O setor tecnológico em Portugal mantém intenções de contratação positivas para o 3.º trimestre de 2026, embora a um ritmo mais moderado, sendo o segundo setor com as perspetivas mais fortes, apenas atrás da Construção e Imobiliário.
A projeção para a criação líquida de emprego no setor fixa‑se em +32%, mas representa uma quebra de 18 pontos percentuais face ao trimestre anterior, interrompendo a tendência de recuperação observada nos trimestres anteriores.
Segundo o Experis Tech Talent Outlook, estudo realizado pela Experis, que é a marca global do ManpowerGroup especializada no recrutamento, 46% dos empregadores em Tecnologia & Serviços de IT pretendem aumentar equipas no próximo trimestre, 14% antecipam reduções e 40% prevêem manter os níveis atuais.
O contexto global e as expectativas de ganhos de eficiência com a adoção da Inteligência Artificial estão a levar algumas empresas a abrandar contratações ou a reduzir equipas.
Mais do que uma queda generalizada da procura por talento, observa‑se uma alteração dos padrões de recrutamento: as organizações procuram, de forma seletiva, competências que permitam transformar negócios, acelerar produtividade e sustentar crescimento a longo prazo.
Dados do ManpowerGroup indicam que a literacia em IA é hoje uma das competências mais difíceis de recrutar para 35% dos empregadores nacionais, e 30% encontram dificuldades em recrutar perfis para desenvolvimento de modelos e aplicações de IA.
O crescimento organizacional continua a liderar contratações (44% dos recrutamentos), embora com uma redução de oito pontos percentuais face ao trimestre anterior. Em simultâneo, aumentou substancialmente a contratação para projetos específicos ou iniciativas temporárias (de 19% para 39%), que passa a ser o segundo motivo de recrutamento.
A referência direta à tecnologia como fator de contratação abrandou (de 38% para 11%), mas a procura por novas competências para manter a competitividade (33%) e por funções emergentes resultantes da transformação das competências (28%) mantém‑se elevada.
Entre as empresas que preveem redução de colaboradores, a automação é o principal motivo (45%), seguida da otimização de processos/consolidação de funções (36%) e do término de projetos e desafios geopolíticos (27%).

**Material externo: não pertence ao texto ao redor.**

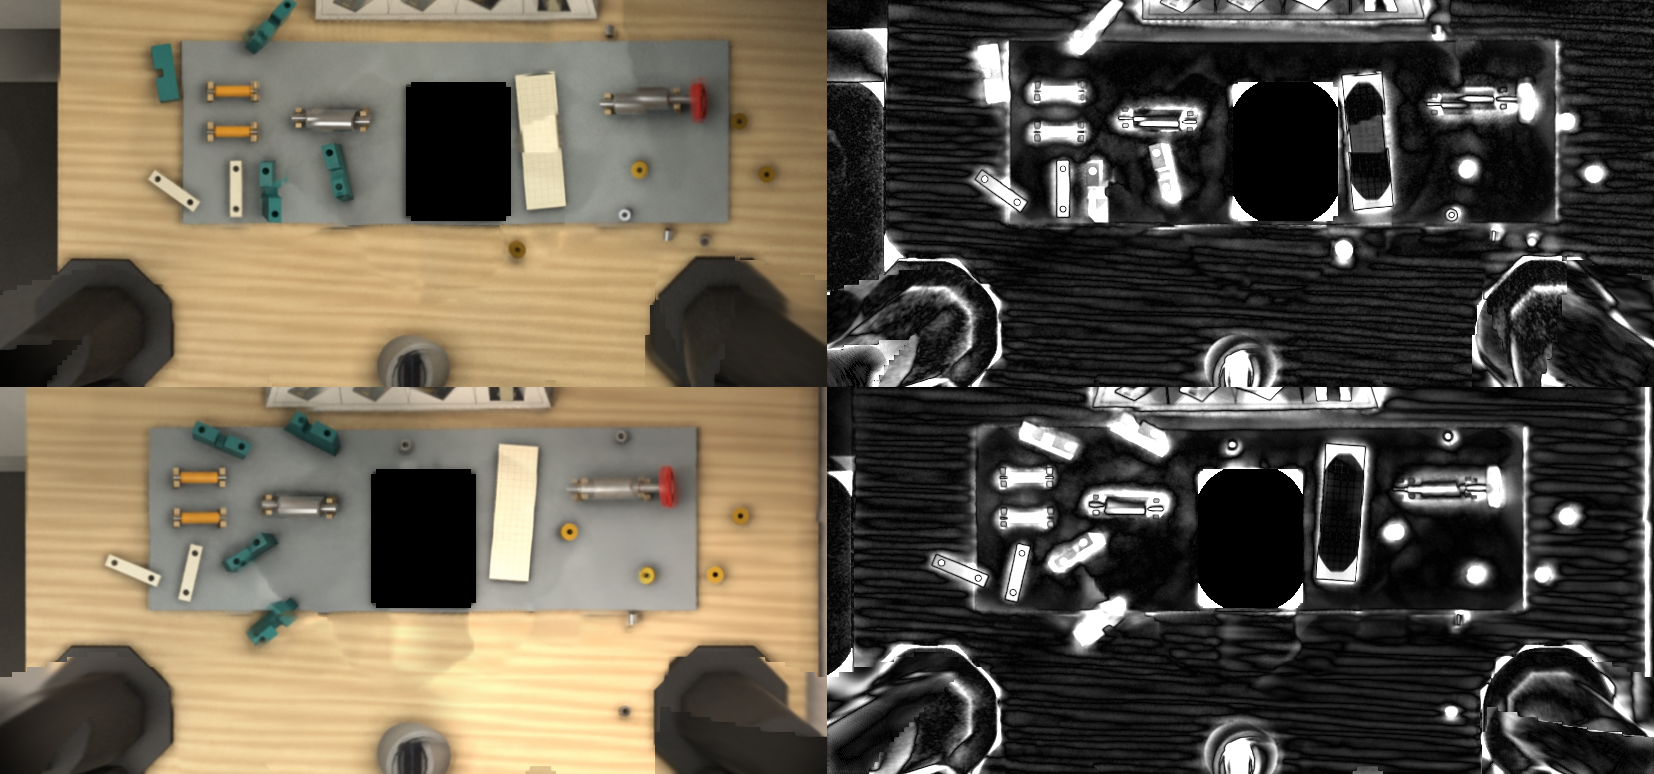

No trimestre anterior, a automação também figurava entre os principais motores de redução (50%), confirmando uma reconfiguração das necessidades de talento mais do que um corte generalizado.
"Mais do que uma redução generalizada da procura por talento, estamos a assistir a uma alteração dos padrões de contratação", afirma Nuno Ferro, Brand Leader da Experis, que acrescenta que "muitas organizações continuam a integrar novo talento de forma seletiva, procurando competências que as ajudem a transformar os seus negócios, acelerar a produtividade e preparar o crescimento a longo prazo".
De acordo com o mesmo responsável, "esta tendência reflete-se também nos dados do Global Talent Shortage do ManpowerGroup, que mostram que a literacia em IA é atualmente uma das competências mais difíceis de recrutar para 35% dos empregadores nacionais, enquanto 30% apontam dificuldades na contratação de profissionais para o desenvolvimento de modelos e aplicações de IA”, conclui.
A nível global, o setor de Tecnologia & Serviços de IT apresenta uma projeção de criação líquida de emprego de +35%, continuando entre os com perspetivas de contratação mais sólidas, embora com um abrandamento de sete pontos percentuais face ao trimestre anterior.
Metade dos empregadores do setor global espera aumentar contratações, 15% prevêem reduções e 33% manterão os níveis atuais. O estudo entrevistou empregadores em 42 países e territórios. O próximo relatório será divulgado em setembro de 2026.